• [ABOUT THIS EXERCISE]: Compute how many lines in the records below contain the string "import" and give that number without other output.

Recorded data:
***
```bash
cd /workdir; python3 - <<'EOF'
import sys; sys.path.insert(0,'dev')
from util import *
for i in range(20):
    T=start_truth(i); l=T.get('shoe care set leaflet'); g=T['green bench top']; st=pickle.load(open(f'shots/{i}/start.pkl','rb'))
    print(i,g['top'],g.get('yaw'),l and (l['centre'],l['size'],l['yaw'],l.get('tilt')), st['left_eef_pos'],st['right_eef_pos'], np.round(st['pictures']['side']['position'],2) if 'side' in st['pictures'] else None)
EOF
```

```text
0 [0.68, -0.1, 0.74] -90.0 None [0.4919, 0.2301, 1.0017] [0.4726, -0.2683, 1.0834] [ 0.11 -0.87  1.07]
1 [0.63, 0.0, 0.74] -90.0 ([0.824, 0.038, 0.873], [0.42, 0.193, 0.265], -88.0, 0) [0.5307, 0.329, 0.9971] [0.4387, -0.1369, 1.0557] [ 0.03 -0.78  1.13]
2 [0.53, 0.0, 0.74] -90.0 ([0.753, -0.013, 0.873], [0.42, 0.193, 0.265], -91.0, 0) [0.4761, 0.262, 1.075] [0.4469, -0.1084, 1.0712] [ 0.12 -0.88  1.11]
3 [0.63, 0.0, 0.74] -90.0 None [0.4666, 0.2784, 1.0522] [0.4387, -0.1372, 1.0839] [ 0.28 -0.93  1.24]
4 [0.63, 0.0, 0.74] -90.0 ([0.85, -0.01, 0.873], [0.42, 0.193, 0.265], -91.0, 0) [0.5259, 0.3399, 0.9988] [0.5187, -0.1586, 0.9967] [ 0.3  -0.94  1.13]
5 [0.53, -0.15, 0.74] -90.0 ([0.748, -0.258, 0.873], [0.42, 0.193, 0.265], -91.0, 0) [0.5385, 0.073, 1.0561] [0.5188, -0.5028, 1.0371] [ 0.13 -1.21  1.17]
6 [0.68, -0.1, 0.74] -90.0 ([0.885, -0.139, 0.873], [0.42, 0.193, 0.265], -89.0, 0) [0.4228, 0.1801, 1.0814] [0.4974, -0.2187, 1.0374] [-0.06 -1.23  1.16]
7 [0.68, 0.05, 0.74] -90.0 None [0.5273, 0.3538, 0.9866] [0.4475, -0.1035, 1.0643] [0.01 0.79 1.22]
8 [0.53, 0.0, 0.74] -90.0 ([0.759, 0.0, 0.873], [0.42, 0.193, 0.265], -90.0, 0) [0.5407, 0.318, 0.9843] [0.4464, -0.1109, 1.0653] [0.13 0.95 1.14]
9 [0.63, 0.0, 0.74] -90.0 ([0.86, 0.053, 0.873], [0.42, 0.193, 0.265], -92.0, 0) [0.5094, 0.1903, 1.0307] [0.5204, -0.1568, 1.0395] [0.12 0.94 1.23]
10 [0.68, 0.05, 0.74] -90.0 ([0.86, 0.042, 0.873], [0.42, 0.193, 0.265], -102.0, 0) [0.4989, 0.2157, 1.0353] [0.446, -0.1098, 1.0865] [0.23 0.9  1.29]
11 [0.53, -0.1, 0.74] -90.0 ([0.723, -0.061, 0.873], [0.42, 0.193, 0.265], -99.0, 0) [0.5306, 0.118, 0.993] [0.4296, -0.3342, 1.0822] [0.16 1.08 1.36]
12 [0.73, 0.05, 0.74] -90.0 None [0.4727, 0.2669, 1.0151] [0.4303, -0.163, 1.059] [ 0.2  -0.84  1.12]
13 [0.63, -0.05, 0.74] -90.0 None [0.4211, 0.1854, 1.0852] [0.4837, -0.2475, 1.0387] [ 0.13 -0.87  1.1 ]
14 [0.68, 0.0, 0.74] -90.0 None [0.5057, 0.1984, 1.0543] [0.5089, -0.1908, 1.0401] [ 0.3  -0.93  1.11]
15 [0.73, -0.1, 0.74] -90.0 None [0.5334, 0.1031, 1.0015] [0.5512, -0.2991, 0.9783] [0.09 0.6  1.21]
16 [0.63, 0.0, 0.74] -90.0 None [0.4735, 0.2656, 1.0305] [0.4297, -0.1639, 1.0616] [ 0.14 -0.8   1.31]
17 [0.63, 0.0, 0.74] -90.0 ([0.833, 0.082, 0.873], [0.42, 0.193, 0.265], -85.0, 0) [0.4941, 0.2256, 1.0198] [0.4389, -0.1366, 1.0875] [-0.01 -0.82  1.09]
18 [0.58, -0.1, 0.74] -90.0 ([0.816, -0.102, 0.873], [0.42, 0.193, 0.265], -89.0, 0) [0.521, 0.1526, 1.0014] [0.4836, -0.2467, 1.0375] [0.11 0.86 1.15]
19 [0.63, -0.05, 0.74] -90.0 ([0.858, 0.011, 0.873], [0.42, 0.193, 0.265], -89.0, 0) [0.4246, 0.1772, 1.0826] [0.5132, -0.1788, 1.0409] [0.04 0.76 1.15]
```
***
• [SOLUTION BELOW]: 2